L’intelligence en l’Homme

L’ego qui s’approprie ses pensées est toujours susceptible de se croire intelligent de la vie. Ainsi, cet ego non éveillé – partie de l’Homme qui vibre aux affluents mémoriels de la race – devient facilement victime de l’accumulation de connaissances en sa psyché. Ces connaissances ont préséance sur le réel en lui, car cet ego n’a pas la capacité de mettre à jour sa faille première, c’est-à-dire son incapacité à être intelligent seul.

Dans ce contexte, l’ego qui vit dans l’illusion de l’intelligence devient sujet à vivre de l’orgueil mental – car un ego qui se pense intelligent ne veut pas perdre son image qu’il se fait de lui-même, soit sa place sur le podium de son estime personnel. Il en résulte un individu qui se donne le beau jeu, et ceci devient un mécanisme qui recèle de son manque d’identité devant sa réalité intrinsèque. En bref, la psychologie de son mental est le voile qui l’empêche d’étudier sa faille, car cette dernière est sous l’emprise de son âme en quête d’expériences de vie.

L’ego qui se croit intelligent n’a pas de mesure réelle de son Intelligence, car il n’a pas la vibration pour la supporter. Sa psychologie de vie jumelée à différentes valeurs sociétales deviennent son mantra quotidien, au détriment de l’accès instantané qu’il pourrait avoir avec sa propre lumière, sa propre intelligence.

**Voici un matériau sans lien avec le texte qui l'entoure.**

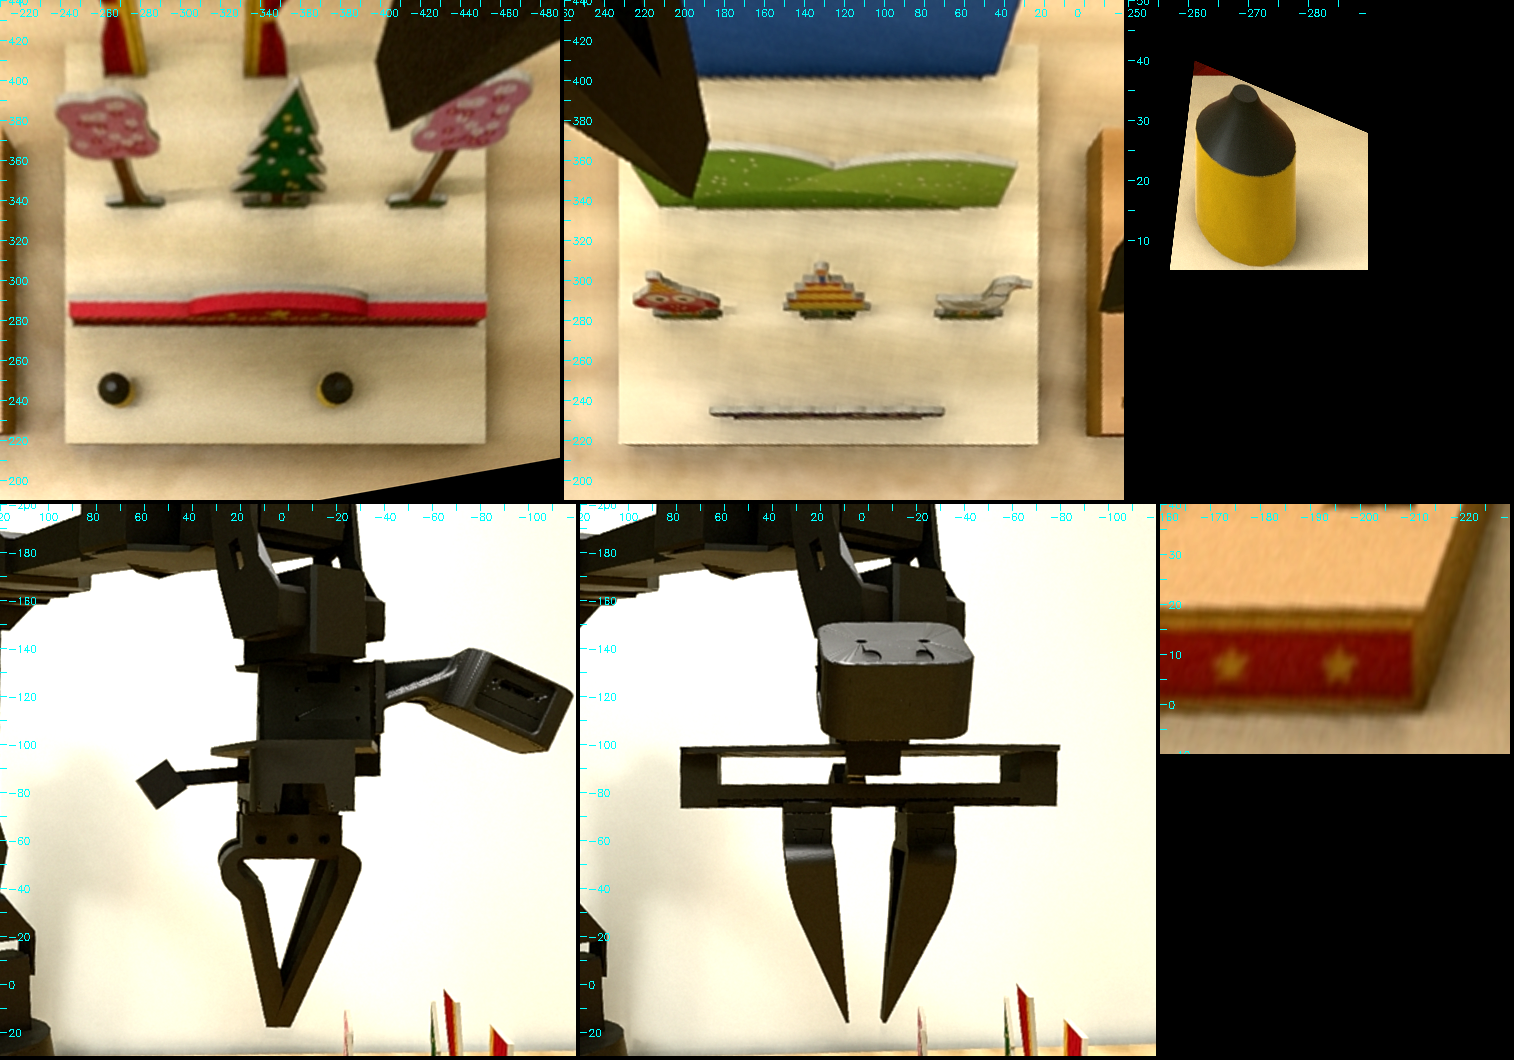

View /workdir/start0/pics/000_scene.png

Pour avoir accès à une intelligence réelle, libre du connu, l’individu doit avoir suffisamment souffert des connaissances et de la vie, et ce, afin de ne plus accepter de se faire berner par différentes entités qui n’ont aucun intérêt à lui dévoiler les règles du jeu. Ainsi, armé d’une volonté de ne plus se faire limiter dans sa conscience, ce dernier arrache à l’invisible ce qu’il a besoin de savoir. Il a souffert de manière aigue de son ignorance face à la vie, face aux prémisses animiques qui l’ont longtemps voilé du réel, et son combat pour vivre son droit de vie libre est bien réel. Aucune spiritualité ne brime son discours, car il dépasse les formes psychologiques du discours appuyé sur le mémoriel pour enfin traiter directement avec les metteurs en scène, soit les différentes entités qui font partie de sa psyché. Dès lors, cet individu n’est plus la victime du scénario de la vie, car il utilise cette vie pour y arracher son identité propre. Il n’a donc plus recours aux attitudes psychologiques, que ce soit différentes formes d’acceptation, de positivisme ou autre, car sa parole face aux intrus en sa conscience est tranchante, sans équivoque ; il connaît les contours de son identité.

On reconnaît l’intelligence chez l’Homme par la vibration qu’il véhicule au travers sa parole. Autrement dit, du feu de sa parole émane une volonté sans équivoque de dénoncer tout ce qui pourrait créer une compression ou une constriction vis-à-vis sa liberté de conscience. Clairement, derrière ce feu existe un lien d’énergie, une fréquence de pulsation, avec la lumière. Cette réalité a une portée telle que cet Homme change le taux vibratoire de la Terre de par sa parole, car il utilise les circuits d’une dimension nouvelle pour la manifester – soit les circuits universels qui lient l’Homme aux globes intelligents.

L’intelligence se reconnaît aussi dans un ego qui a la capacité de constamment se réinventer. De s’autocensurer. De porter un regard neuf sur sa vie. De vivre à l’intérieur de sa volonté première, soit de demeurer libre en conscience. D’adapter ses actions en fonction du contexte. De respecter autrui… Ces mesures font partie de l’extension de la présence mentale de l’individu scient, de sa constance de vie, et non une extension de connaissances acquises.

Contrairement à la connaissance, le savoir réel ne s’accumule pas dans le mental inférieur humain. Le savoir s’intègre par expérience de vie, d’où l’incapacité à un ego de s’en approprier sans tomber dans le principe de la connaissance – donc sans retomber dans sa faille première, celle qui maintient l’ego dans ses anciens paramètres de petitesse d’esprit. Toucher au savoir est le résultat du besoin de liberté chez l’Homme et de sa confrontation avec l’invisible – donc le besoin de l’Homme de se savoir et de se définir. Voilà la fondation de l’Homme scient, l’Homme intelligent.